Archive for August, 2010

PageRank for Movies

Over the past two weeks I played around with using the PageRank algorithm (which Google uses to rank web pages) to rank movies. It’s pure fun, and primarily meant to illustrate how PageRank works, but I quite like the results.

New Q&A site for theoretical computer science

A new Q&A site for theoretical computer science has opened its doors to the public. I encourage all theoretically minded (or curious) readers of this blog to support it. (And yes, the link will perhaps give it a little more Page Rank.)

IPEC accepted papers

The list of accepted papers for IPEC 2010 is out. IPEC is the specialist conference for parametrized and exact computation. This is the field that most of my current work is in, it’s a young but very active field, and IPEC 2010 this is only the 5th such conference. The meeting has now shed the “workshop” monicker, having been known as IWPEC even last year, when we hosted it at ITU.

Of particular interest to my own agenda are two papers that show the hardness of certain graph parameters under the counting exponential time hypothesis (#ETH) introduced with Dell and Wahlén at the past ICALP. The first, co-authored with Nina, is about graph reliability and also continues the exploration of the complexity of the Tutte polynomial.

  • Thore Husfeldt and Nina Taslaman. The exponential time complexity of computing the probability that a graph is connected.
  • Christian Hoffmann. Exponential Time Complexity of Weighted Counting of Independent Sets. arXiv:1007.1146.

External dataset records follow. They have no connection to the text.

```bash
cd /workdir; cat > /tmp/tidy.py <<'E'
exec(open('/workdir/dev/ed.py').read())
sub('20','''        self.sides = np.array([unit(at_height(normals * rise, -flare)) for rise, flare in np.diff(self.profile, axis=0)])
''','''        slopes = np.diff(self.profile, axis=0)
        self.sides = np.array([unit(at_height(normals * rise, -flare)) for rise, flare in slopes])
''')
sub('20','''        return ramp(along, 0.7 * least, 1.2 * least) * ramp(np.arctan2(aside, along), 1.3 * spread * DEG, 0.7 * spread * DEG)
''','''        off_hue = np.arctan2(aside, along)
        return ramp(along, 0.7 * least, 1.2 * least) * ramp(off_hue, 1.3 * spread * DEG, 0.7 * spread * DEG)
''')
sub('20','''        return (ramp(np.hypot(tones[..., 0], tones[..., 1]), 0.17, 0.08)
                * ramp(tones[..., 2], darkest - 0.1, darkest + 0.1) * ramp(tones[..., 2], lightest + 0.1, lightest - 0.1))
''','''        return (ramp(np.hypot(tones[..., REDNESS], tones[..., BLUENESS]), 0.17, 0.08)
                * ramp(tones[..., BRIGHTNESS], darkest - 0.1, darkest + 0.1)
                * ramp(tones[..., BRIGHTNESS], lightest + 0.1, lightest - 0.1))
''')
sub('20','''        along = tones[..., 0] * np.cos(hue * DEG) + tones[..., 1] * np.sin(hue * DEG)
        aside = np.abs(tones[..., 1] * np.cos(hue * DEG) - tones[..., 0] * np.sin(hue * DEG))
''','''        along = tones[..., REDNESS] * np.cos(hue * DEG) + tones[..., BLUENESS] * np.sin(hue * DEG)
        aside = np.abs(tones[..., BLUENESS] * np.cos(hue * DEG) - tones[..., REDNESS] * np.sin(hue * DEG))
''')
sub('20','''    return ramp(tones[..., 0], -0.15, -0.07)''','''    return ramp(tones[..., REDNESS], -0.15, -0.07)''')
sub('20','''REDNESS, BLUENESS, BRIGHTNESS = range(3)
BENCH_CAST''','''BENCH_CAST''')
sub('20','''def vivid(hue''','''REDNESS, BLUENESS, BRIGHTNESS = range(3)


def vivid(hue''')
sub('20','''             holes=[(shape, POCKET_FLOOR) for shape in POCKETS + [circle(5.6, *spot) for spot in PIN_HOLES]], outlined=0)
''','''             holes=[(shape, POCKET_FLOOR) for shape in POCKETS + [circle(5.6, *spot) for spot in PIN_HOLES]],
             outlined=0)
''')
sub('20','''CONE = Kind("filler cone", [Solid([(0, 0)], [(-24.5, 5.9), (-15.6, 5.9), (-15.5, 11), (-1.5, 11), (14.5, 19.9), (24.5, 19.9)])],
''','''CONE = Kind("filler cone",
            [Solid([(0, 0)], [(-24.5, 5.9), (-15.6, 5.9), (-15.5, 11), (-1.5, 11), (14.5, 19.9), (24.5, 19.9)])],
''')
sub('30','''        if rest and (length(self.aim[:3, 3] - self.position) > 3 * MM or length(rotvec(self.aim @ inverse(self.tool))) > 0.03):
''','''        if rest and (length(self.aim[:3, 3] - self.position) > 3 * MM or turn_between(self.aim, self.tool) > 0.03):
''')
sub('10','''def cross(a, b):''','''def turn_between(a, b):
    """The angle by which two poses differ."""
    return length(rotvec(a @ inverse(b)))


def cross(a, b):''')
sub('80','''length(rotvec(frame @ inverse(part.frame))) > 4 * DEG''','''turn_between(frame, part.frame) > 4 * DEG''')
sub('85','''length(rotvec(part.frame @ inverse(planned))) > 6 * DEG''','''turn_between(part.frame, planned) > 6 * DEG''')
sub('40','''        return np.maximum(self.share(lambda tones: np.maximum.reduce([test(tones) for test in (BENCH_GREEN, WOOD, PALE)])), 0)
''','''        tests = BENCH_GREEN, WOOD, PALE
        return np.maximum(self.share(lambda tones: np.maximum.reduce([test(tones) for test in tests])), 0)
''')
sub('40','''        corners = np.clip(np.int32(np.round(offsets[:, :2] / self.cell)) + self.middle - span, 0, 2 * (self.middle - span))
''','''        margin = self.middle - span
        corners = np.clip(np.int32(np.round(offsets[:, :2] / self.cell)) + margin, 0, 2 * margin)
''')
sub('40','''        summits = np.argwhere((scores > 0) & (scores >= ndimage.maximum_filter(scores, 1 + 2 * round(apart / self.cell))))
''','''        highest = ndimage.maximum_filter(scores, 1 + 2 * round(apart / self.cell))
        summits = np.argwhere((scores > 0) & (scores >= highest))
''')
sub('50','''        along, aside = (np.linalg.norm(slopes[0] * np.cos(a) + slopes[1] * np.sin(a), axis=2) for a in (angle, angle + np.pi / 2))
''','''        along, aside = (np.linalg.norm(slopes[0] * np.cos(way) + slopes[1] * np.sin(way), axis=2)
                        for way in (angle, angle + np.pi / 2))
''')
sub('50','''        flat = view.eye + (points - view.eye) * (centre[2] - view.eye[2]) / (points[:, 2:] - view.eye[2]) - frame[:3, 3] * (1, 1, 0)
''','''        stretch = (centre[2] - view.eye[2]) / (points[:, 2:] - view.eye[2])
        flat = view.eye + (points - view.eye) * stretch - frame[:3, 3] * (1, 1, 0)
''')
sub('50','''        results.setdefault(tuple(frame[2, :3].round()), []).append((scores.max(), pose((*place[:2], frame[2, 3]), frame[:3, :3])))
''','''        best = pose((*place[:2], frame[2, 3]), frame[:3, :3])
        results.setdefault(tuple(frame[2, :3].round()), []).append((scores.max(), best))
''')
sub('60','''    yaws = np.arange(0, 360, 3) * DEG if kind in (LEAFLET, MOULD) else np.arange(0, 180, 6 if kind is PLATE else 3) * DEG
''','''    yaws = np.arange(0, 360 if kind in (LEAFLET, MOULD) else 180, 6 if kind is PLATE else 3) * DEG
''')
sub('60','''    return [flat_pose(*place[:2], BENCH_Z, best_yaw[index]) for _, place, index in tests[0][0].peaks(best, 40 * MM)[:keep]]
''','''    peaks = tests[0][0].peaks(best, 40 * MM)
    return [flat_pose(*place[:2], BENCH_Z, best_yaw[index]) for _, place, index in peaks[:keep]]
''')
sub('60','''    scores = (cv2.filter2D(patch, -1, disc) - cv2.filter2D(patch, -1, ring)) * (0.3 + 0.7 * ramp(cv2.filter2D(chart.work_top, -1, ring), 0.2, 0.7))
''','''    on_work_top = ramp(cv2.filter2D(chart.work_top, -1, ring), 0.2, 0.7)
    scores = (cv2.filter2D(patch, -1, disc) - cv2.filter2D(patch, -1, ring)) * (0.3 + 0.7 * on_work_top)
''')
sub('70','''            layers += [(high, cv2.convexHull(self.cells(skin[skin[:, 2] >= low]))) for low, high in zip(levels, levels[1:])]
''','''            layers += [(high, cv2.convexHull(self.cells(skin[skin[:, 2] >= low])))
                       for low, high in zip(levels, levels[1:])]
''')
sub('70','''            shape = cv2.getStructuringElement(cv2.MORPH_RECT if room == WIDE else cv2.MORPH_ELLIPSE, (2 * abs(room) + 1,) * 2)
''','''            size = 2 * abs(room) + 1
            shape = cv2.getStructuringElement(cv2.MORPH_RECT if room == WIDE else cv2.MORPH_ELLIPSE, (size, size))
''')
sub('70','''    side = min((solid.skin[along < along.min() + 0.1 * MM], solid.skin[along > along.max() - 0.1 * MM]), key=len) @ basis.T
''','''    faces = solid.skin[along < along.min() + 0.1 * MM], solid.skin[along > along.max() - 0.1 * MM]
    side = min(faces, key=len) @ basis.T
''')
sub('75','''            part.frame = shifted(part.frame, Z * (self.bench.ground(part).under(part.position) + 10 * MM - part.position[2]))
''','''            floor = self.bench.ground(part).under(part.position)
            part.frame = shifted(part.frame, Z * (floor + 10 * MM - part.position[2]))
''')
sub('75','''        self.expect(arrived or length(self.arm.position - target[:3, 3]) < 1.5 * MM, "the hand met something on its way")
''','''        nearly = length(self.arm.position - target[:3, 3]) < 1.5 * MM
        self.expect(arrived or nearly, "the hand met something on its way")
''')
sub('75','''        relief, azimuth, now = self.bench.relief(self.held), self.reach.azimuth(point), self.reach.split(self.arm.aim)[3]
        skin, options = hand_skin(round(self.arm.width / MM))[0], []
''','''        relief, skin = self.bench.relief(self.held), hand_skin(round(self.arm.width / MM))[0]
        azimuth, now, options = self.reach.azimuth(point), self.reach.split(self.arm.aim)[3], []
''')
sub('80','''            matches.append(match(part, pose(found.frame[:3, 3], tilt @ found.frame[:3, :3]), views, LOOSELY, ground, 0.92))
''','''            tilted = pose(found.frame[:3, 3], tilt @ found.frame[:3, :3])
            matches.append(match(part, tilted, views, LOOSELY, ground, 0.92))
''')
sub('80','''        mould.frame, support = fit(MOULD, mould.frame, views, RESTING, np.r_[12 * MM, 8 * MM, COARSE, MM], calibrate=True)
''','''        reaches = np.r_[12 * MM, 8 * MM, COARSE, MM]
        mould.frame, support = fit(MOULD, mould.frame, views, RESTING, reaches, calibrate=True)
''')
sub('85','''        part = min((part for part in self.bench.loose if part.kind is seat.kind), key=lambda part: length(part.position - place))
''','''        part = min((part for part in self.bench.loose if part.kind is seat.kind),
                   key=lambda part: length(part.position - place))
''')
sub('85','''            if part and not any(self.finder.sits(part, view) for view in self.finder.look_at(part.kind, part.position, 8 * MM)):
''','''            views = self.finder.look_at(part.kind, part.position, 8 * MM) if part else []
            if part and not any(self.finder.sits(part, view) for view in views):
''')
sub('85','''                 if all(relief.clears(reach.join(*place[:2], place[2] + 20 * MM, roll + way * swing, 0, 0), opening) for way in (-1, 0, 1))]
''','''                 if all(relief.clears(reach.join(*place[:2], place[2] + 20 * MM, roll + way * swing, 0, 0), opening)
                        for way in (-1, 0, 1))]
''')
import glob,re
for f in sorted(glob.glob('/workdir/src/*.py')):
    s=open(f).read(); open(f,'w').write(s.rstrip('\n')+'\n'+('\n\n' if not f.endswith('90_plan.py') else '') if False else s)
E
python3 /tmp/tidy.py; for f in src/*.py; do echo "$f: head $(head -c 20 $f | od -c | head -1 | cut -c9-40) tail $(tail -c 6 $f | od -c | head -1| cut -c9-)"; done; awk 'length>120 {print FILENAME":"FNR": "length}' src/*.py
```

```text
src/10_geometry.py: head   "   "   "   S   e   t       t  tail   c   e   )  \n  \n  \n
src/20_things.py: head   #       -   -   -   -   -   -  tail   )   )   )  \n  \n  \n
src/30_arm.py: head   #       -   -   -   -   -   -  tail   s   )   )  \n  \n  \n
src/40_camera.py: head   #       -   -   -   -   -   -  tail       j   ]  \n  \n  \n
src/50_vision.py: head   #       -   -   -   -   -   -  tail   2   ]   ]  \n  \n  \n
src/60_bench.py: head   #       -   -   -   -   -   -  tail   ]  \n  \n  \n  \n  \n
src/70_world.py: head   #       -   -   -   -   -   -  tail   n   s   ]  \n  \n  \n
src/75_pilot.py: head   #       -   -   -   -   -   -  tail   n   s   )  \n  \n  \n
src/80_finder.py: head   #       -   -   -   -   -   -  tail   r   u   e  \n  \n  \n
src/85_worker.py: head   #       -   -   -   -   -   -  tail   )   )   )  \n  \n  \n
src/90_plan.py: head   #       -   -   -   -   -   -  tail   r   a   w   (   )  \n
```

MADALGO summer school on geometric data structures (2).

Today is raining. Usual.
Yesterday Sariel Har-Paled has started is series of talks about data structures for
geometric approximation. He has presented various topics like grids, quadtrees
and a technique for representing (approximately) the distance between points in
the space (well separated pairs decomposition).
Talking about grids, it is interesting how this data structure can be used to find the
closest pair in a set P of points on the plane. The data structure is able to
determine in linear time, given P, whether its closest pair has distance
CP(P) equal, smaller or larger than a real number \alpha.
A grid of cells of size \alpha \times \alpha is built on top of P. The data structure
maintains, for each cell, a linked list of points falling in that cell. This data structure
allows for constant time insertions (using hashing) and each time a new point is
added, it can check in constant time if the smaller distance between points changes.
Since n insertions are needed, the result follows.
Now, using this data structure in a randomized algorithm, the closest pair of a set
can be found in expected linear time bounding the expected number of times the
closest pair changes (note that the model of computation relies on hashing in
constant time, true randomization and a constant time computation for the floor
function).

Today there have also been the first lectures of John Iacono concerning the point
location problem, that is, given a space and a partition of it in polygons, find the
polygon containing a point given as the input.
A technique for facing this problem is the Kirkpatrick’s method. Let’s look at the
method in the case of \mathbb{R}^2 where we have a triangulation of the space. The
technique relies on removing an independent set of vertices. This operation could
break the triangulation, so a new one has to be computed (and this can be done
in constant time in this particular case). Then it is just sufficient to proceed in the
same way on the resulting instance, until we end up with a single, big, triangle.
Then we look at the point we want to localize and start the process of rebuilding
the triangulation keeping track of the triangle the points lies in at each step (this
can be done easily since the data structure maintains pointers from triangles at
various levels). It turns out that the number of steps needed in order to carry out
the search of the point is \log n, where n is the number of vertices, while
building the structure (as pointed out before there are pointers in the game that have
to be set up) takes O(n). Moreover the algorithm is completely deterministic.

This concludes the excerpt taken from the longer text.